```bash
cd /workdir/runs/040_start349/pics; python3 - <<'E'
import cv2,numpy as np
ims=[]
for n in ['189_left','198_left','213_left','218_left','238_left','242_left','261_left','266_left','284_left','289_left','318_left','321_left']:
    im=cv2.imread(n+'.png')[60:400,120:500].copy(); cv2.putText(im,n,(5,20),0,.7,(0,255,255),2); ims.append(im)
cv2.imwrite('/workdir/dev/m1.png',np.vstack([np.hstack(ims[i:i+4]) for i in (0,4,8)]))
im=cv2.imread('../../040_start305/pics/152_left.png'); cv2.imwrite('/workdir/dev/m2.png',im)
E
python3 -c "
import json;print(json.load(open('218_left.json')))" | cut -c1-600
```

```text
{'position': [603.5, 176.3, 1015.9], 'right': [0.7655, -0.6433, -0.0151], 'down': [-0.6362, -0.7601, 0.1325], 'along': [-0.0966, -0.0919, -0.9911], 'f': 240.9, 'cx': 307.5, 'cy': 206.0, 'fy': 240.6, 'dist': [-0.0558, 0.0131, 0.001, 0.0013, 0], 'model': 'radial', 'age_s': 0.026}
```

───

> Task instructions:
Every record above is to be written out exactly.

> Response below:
```bash
cd /workdir/runs/040_start349/pics; python3 - <<'E'
import cv2,numpy as np
ims=[]
for n in ['189_left','198_left','213_left','218_left','238_left','242_left','261_left','266_left','284_left','289_left','318_left','321_left']:
    im=cv2.imread(n+'.png')[60:400,120:500].copy(); cv2.putText(im,n,(5,20),0,.7,(0,255,255),2); ims.append(im)
cv2.imwrite('/workdir/dev/m1.png',np.vstack([np.hstack(ims[i:i+4]) for i in (0,4,8)]))
im=cv2.imread('../../040_start305/pics/152_left.png'); cv2.imwrite('/workdir/dev/m2.png',im)
E
python3 -c "
import json;print(json.load(open('218_left.json')))" | cut -c1-600
```

```text
{'position': [603.5, 176.3, 1015.9], 'right': [0.7655, -0.6433, -0.0151], 'down': [-0.6362, -0.7601, 0.1325], 'along': [-0.0966, -0.0919, -0.9911], 'f': 240.9, 'cx': 307.5, 'cy': 206.0, 'fy': 240.6, 'dist': [-0.0558, 0.0131, 0.001, 0.0013, 0], 'model': 'radial', 'age_s': 0.026}
```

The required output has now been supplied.